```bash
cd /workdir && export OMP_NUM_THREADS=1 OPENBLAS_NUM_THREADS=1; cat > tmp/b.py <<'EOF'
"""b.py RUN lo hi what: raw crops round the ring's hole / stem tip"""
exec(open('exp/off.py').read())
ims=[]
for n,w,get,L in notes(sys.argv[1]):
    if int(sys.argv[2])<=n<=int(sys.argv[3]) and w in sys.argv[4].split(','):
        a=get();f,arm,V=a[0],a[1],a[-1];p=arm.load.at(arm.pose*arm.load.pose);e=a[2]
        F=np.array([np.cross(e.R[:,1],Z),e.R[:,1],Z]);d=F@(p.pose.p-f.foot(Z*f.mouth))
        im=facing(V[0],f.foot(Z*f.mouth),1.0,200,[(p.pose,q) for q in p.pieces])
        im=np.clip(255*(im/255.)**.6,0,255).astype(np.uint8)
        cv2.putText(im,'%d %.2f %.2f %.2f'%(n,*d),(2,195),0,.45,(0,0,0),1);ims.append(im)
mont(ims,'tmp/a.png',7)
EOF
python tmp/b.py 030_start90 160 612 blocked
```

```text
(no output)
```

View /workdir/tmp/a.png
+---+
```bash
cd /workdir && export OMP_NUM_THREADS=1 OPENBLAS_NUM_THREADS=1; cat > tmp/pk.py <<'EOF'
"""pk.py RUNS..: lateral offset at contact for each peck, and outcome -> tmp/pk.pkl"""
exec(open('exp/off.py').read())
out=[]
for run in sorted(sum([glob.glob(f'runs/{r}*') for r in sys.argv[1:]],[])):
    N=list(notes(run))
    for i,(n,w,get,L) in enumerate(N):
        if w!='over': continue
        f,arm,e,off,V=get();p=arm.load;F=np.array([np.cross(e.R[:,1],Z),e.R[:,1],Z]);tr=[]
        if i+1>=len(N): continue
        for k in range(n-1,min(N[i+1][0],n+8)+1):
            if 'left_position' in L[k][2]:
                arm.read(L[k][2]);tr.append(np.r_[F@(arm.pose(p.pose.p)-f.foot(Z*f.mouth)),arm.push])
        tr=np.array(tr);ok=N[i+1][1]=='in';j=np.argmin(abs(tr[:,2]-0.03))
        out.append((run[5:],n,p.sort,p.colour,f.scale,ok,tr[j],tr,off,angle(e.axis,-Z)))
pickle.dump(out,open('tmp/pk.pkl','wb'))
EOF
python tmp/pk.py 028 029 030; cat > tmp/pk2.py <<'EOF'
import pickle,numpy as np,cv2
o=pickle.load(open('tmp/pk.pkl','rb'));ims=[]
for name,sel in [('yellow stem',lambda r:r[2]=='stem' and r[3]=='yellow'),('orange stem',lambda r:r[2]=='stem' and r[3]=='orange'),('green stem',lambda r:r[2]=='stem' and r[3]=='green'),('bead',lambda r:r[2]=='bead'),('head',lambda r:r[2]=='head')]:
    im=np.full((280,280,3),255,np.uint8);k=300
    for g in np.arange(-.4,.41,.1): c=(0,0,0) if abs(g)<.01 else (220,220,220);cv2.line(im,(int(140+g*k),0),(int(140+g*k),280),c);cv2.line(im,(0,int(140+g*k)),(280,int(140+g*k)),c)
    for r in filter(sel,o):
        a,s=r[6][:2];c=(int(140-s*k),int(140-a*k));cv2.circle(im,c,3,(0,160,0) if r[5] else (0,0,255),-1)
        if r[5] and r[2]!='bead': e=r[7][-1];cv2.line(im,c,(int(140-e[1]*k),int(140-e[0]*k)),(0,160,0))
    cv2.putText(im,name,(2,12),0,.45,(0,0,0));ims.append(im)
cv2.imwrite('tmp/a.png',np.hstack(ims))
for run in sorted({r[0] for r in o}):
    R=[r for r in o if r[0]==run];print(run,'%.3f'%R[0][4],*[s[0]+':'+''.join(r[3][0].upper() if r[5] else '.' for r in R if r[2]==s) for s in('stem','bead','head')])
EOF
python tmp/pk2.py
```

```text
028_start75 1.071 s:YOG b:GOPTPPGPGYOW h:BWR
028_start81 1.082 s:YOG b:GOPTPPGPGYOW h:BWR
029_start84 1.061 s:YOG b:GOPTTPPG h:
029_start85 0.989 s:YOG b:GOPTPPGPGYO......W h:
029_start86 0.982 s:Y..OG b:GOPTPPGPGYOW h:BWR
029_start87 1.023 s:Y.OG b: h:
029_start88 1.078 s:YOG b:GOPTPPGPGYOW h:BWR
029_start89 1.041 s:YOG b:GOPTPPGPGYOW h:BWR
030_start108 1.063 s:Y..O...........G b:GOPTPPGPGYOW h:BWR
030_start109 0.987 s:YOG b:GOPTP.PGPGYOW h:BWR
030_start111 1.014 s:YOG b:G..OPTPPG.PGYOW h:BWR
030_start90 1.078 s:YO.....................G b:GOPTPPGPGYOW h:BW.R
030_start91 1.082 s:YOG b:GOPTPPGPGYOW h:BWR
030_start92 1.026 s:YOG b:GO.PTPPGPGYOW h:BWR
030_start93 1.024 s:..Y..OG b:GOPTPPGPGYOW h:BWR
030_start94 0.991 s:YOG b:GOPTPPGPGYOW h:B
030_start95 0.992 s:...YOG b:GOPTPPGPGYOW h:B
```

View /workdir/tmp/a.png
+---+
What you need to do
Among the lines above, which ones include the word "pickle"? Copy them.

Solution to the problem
pickle.dump(out,open('tmp/pk.pkl','wb'))
import pickle,numpy as np,cv2
o=pickle.load(open('tmp/pk.pkl','rb'));ims=[]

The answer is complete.